Final answer:
To find out how many texts you send in a day compared to the average college student, you can calculate a Z-score, which, if negative, indicates fewer texts. Then use the Z-score to determine the percentile and hence the percentage of students who send fewer or more texts. The closest choice to the calculated percentage is 90%. Option C is the correct answer.
Step-by-step explanation:
The question under consideration involves the application of statistical methods to real-life scenarios involving text message usage among college students. Given the average and standard deviation for daily text messages sent or received, we can calculate a Z-score that indicates how a specific value compares to the average in terms of standard deviations.
First, let's calculate how many texts you send in a day and find your z-score:
- Let X be the number of texts you send in a day.
- Assume you send 50 texts per day.
- The Z-score formula is Z = (X - µ) /σ, where µ is the mean and σ is the standard deviation.
- For our example, Z = (50 - 87) / 28 = -1.3214 (approximately).
The Z-score is negative because you send fewer texts than the average student.

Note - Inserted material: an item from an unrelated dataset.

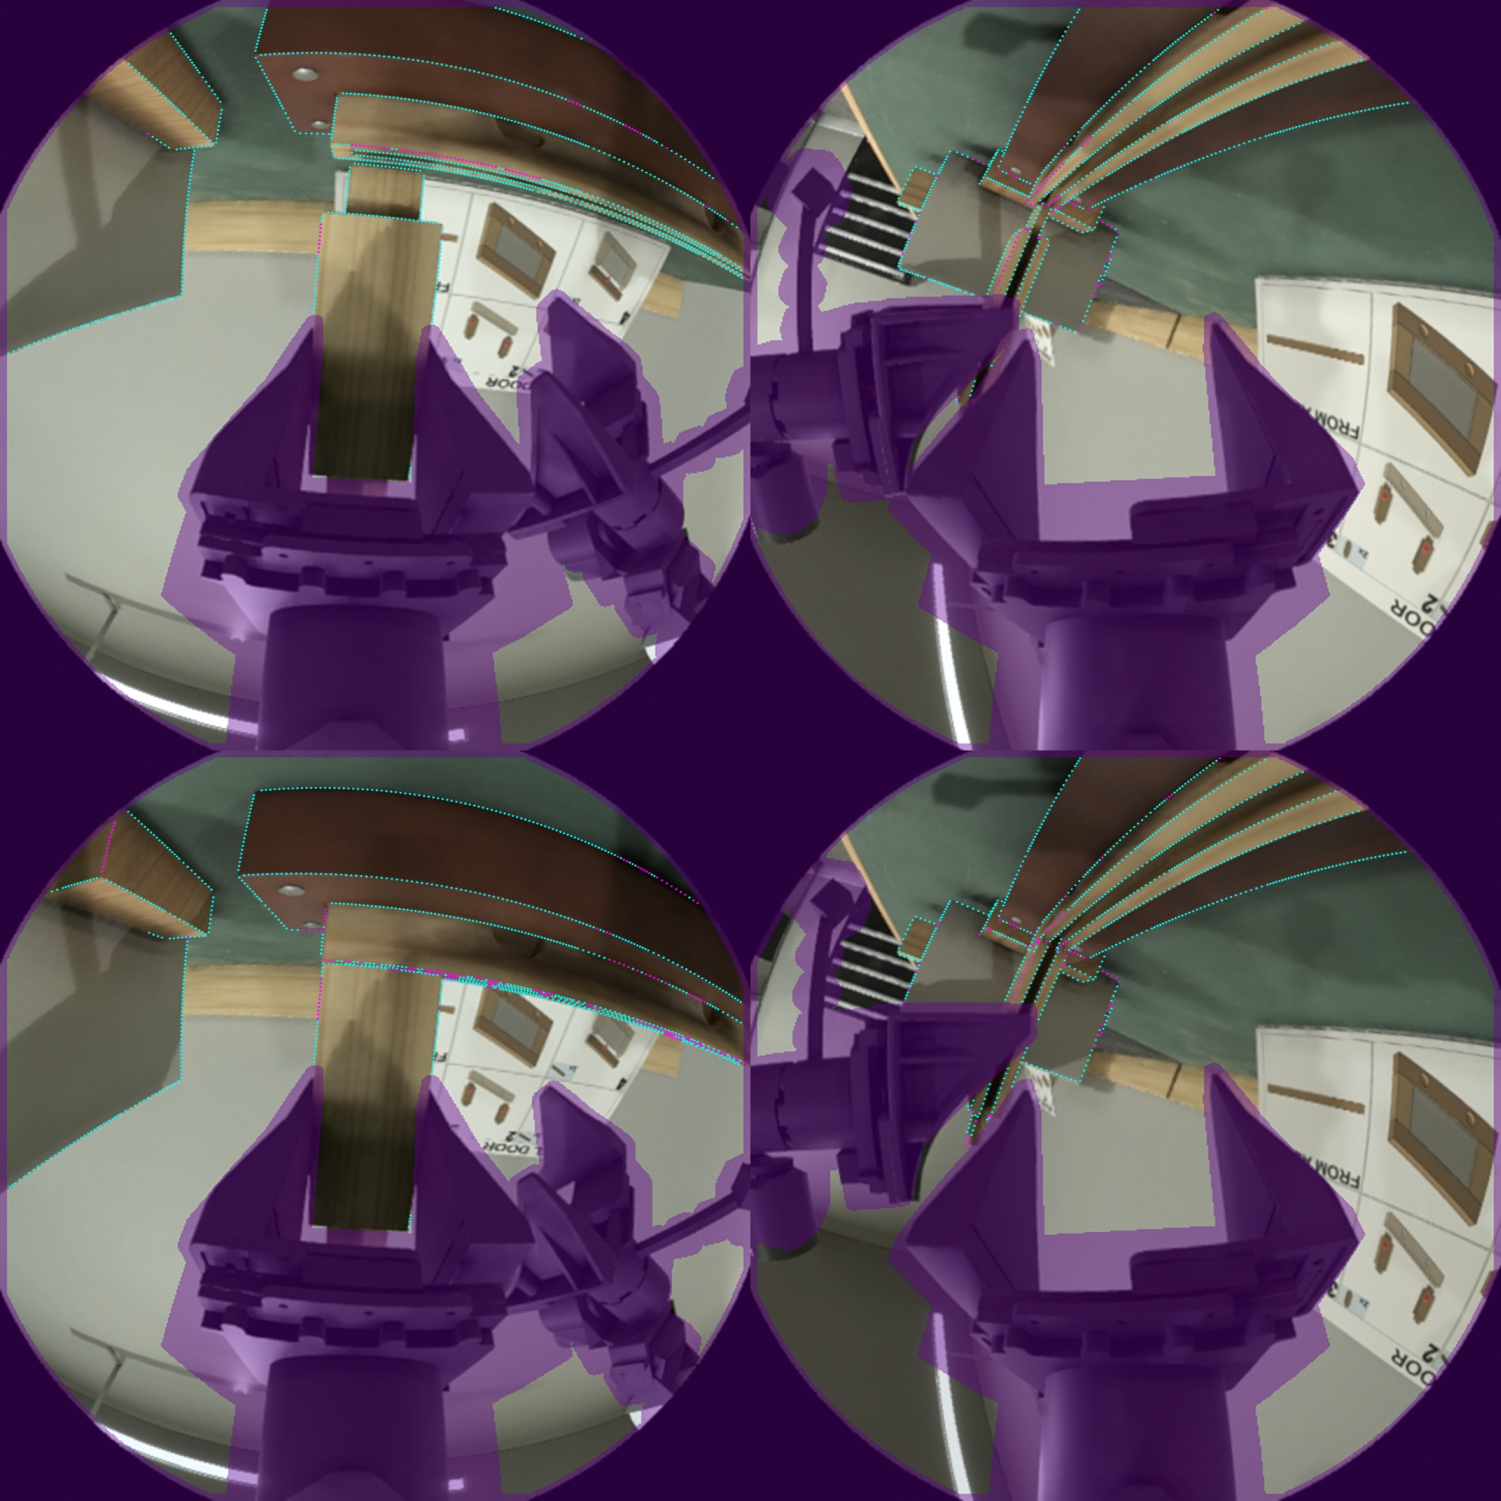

To find out what percent of college students send fewer or more texts than you, we use the Z-score to look up the corresponding percentile in a standard normal distribution table.
A Z-score of -1.3214 corresponds to a percentile of roughly 9.3%, meaning that about 9.3% of students send fewer texts than you. Consequently, about 90.7% of students send more texts than you.
The closest answer choice among the provided options is therefore c) 90%, which is the correct option.